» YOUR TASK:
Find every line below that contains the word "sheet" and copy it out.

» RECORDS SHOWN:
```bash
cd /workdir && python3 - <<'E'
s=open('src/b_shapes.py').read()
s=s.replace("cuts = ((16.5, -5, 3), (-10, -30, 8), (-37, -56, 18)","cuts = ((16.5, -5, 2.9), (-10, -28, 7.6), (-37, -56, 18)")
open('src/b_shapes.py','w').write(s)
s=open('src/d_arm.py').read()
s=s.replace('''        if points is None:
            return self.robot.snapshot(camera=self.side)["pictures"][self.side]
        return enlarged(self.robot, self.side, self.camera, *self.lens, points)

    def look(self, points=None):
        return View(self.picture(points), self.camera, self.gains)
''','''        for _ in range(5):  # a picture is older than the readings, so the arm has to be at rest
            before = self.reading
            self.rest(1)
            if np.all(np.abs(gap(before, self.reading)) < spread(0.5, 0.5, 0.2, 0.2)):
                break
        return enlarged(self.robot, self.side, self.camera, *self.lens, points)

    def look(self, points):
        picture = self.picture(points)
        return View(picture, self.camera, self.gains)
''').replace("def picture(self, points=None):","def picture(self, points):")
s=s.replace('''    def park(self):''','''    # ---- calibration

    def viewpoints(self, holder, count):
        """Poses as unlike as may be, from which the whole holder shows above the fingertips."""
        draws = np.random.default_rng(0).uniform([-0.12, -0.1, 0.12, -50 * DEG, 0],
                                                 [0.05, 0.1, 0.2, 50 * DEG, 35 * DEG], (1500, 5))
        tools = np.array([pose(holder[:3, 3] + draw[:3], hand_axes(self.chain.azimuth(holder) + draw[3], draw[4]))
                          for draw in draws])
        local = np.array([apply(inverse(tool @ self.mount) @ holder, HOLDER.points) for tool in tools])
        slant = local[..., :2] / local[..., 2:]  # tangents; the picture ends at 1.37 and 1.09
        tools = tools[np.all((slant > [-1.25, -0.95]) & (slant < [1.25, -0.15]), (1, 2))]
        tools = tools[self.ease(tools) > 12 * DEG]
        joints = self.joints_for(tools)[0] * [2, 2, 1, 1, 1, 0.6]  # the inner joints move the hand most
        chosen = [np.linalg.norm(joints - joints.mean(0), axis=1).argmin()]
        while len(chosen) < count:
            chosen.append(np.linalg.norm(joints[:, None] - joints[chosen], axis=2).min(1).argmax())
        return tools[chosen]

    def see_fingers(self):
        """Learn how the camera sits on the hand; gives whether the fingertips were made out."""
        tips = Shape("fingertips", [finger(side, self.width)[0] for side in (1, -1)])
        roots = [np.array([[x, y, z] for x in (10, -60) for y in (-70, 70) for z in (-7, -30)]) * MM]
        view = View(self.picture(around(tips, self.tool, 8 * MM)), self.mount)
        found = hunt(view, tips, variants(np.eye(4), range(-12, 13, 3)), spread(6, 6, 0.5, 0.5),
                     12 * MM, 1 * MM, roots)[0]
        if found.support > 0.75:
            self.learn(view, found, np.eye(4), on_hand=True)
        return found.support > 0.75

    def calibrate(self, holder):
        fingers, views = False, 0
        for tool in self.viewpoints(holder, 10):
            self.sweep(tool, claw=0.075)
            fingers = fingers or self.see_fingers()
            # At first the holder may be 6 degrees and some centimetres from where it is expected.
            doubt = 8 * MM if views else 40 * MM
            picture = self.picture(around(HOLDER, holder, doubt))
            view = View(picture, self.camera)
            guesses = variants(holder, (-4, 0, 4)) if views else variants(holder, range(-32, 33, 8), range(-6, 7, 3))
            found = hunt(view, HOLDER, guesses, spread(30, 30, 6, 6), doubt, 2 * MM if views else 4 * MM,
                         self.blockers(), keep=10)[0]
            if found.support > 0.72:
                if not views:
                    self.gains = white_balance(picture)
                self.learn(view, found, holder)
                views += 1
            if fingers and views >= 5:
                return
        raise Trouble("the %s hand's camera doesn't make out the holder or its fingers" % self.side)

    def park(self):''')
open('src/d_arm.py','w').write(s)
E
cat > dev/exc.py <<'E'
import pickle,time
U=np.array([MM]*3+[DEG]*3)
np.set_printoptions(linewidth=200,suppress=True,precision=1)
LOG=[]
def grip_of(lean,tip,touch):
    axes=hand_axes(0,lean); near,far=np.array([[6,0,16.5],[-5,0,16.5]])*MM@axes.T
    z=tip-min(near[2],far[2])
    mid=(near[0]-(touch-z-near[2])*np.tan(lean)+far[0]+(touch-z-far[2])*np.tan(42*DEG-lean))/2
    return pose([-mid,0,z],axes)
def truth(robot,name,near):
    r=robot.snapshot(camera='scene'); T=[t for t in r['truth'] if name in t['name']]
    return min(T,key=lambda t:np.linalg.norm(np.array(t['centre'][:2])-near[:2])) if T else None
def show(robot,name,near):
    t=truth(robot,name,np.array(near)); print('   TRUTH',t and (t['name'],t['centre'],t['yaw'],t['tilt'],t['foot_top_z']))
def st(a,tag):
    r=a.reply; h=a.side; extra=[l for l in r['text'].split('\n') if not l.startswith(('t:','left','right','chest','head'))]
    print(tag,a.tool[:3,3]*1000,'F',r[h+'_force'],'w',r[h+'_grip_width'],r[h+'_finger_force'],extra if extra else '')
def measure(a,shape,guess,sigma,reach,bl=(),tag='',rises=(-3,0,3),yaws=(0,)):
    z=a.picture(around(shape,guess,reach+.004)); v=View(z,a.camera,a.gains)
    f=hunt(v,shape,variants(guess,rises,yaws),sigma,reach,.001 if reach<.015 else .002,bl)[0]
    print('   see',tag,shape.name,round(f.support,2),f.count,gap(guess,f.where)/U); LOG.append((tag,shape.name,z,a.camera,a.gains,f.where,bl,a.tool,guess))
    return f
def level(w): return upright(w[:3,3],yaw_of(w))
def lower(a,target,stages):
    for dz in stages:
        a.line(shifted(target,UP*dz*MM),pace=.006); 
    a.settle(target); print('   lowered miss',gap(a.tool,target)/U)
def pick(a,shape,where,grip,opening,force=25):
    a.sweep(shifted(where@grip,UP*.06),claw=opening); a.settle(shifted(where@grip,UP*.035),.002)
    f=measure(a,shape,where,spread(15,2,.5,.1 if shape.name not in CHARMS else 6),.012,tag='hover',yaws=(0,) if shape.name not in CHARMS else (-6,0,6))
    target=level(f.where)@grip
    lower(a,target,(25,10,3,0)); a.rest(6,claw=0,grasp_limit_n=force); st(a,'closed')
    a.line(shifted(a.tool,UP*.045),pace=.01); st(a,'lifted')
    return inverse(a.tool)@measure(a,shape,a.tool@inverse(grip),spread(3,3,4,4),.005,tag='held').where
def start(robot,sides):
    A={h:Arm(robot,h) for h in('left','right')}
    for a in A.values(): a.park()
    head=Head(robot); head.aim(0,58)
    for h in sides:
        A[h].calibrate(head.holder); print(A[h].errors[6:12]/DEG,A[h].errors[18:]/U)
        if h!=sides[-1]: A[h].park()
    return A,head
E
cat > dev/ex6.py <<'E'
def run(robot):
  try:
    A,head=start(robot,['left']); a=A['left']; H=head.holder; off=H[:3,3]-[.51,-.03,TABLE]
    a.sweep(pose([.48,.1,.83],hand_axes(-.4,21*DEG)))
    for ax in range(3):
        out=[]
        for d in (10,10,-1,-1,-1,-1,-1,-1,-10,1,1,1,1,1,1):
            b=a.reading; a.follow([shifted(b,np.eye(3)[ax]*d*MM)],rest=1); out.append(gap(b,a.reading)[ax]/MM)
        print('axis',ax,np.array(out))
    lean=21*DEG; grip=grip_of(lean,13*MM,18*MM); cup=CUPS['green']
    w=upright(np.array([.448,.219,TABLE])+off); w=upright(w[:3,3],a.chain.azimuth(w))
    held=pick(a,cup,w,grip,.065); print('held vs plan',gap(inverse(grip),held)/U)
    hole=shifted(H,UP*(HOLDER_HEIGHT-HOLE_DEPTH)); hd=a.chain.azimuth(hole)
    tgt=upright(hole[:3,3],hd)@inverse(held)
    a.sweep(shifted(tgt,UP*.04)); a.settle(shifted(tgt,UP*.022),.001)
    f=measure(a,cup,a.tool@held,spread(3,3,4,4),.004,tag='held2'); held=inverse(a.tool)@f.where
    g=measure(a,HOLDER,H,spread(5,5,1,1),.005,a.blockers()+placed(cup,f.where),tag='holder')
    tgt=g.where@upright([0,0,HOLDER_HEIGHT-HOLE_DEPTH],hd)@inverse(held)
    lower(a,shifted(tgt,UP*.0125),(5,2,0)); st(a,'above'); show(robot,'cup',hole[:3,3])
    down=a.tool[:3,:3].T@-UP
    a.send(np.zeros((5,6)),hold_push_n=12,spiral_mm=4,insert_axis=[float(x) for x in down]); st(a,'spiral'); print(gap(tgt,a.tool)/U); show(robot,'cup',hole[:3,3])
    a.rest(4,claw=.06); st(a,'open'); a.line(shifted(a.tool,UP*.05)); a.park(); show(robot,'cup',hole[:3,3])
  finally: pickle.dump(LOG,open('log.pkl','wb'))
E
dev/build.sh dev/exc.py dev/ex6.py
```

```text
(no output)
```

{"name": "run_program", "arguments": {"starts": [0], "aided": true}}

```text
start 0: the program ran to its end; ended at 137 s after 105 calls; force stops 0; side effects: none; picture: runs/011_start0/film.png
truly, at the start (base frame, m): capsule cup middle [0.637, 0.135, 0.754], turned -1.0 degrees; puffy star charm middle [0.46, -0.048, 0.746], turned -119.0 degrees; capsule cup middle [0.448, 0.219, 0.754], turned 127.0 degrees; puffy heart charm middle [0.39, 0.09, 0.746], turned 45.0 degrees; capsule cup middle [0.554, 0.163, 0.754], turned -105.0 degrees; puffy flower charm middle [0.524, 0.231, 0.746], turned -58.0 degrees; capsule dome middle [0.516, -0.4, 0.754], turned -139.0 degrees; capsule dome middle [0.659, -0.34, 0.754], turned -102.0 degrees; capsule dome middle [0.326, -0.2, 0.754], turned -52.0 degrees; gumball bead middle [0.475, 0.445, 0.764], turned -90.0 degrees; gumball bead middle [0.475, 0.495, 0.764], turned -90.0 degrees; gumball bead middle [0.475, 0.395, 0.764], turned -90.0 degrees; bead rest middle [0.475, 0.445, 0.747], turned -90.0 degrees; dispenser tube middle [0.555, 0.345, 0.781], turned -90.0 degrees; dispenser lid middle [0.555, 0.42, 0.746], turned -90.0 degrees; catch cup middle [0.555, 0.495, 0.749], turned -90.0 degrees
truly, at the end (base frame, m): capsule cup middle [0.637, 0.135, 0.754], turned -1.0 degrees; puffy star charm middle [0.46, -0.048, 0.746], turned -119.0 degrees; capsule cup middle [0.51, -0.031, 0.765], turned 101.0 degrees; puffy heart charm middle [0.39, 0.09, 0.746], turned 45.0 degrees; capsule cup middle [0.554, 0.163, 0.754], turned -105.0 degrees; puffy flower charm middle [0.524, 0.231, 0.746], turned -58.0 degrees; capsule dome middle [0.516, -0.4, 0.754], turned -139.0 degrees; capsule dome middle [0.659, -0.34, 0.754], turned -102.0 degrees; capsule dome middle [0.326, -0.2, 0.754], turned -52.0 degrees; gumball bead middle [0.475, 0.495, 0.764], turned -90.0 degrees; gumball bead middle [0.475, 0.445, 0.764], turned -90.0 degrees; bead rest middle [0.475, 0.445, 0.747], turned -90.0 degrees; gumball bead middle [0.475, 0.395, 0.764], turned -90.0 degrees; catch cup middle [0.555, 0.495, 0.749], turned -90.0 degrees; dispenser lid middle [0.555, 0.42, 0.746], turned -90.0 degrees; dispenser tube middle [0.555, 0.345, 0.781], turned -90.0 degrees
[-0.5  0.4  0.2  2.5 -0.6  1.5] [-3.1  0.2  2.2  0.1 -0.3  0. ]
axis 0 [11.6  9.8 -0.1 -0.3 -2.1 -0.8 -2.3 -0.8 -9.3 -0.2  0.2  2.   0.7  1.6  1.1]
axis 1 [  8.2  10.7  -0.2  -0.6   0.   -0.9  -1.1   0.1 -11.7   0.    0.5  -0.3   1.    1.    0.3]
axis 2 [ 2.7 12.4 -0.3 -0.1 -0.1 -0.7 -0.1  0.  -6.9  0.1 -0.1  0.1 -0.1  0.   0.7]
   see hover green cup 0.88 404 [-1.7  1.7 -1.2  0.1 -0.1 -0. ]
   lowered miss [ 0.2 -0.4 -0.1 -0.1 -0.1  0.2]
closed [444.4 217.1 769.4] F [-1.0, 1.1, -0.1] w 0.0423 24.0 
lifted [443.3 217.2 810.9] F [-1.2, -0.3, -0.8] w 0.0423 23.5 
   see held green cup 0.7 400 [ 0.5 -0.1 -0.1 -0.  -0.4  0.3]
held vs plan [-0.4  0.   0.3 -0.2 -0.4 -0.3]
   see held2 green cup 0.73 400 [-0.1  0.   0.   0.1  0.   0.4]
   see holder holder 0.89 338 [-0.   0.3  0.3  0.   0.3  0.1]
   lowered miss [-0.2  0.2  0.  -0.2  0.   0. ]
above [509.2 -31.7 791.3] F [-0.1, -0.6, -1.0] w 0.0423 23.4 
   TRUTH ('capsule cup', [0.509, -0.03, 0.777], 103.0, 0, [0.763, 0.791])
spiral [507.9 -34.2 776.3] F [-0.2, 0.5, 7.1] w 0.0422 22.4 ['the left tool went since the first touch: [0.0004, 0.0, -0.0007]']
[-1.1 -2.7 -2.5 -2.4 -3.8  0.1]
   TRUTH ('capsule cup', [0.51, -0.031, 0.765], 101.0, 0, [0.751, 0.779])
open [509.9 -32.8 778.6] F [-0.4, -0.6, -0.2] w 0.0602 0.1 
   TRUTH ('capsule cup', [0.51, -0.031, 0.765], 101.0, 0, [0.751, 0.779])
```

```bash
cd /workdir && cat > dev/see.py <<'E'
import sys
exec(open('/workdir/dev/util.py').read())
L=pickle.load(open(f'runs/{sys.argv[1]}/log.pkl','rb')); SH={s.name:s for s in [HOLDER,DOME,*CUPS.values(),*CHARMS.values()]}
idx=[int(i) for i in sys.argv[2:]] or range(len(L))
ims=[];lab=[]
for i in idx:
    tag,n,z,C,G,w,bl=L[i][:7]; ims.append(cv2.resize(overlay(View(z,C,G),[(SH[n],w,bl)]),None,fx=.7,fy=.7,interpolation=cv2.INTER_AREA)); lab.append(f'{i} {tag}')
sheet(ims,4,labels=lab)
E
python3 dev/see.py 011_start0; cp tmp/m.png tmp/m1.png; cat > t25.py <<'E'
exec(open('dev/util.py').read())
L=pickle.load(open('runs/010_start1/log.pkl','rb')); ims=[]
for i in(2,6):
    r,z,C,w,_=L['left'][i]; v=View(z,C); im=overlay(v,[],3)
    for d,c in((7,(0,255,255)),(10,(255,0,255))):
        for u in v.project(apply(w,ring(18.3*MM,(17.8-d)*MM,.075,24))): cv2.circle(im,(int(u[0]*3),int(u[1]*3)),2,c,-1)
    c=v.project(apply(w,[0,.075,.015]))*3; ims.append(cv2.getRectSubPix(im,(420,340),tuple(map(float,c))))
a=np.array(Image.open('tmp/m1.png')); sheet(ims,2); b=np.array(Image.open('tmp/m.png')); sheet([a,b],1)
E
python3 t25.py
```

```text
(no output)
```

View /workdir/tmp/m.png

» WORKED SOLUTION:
sheet(ims,4,labels=lab)
a=np.array(Image.open('tmp/m1.png')); sheet(ims,2); b=np.array(Image.open('tmp/m.png')); sheet([a,b],1)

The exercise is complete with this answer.